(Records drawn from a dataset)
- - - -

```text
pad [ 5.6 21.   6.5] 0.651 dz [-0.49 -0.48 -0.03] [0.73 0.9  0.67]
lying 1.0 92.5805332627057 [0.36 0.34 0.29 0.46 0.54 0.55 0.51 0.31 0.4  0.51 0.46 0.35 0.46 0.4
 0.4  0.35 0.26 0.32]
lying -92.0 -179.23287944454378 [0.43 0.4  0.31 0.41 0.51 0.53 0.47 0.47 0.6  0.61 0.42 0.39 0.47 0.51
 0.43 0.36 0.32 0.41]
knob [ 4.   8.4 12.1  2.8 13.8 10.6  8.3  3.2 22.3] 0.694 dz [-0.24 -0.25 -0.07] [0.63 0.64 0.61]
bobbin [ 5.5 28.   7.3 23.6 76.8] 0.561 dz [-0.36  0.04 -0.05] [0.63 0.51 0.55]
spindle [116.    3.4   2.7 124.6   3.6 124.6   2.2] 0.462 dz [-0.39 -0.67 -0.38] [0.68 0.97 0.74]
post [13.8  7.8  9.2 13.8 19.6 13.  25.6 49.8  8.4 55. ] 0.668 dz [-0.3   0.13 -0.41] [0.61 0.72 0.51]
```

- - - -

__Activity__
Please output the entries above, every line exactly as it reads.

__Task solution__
```text
pad [ 5.6 21.   6.5] 0.651 dz [-0.49 -0.48 -0.03] [0.73 0.9  0.67]
lying 1.0 92.5805332627057 [0.36 0.34 0.29 0.46 0.54 0.55 0.51 0.31 0.4  0.51 0.46 0.35 0.46 0.4
 0.4  0.35 0.26 0.32]
lying -92.0 -179.23287944454378 [0.43 0.4  0.31 0.41 0.51 0.53 0.47 0.47 0.6  0.61 0.42 0.39 0.47 0.51
 0.43 0.36 0.32 0.41]
knob [ 4.   8.4 12.1  2.8 13.8 10.6  8.3  3.2 22.3] 0.694 dz [-0.24 -0.25 -0.07] [0.63 0.64 0.61]
bobbin [ 5.5 28.   7.3 23.6 76.8] 0.561 dz [-0.36  0.04 -0.05] [0.63 0.51 0.55]
spindle [116.    3.4   2.7 124.6   3.6 124.6   2.2] 0.462 dz [-0.39 -0.67 -0.38] [0.68 0.97 0.74]
post [13.8  7.8  9.2 13.8 19.6 13.  25.6 49.8  8.4 55. ] 0.668 dz [-0.3   0.13 -0.41] [0.61 0.72 0.51]
```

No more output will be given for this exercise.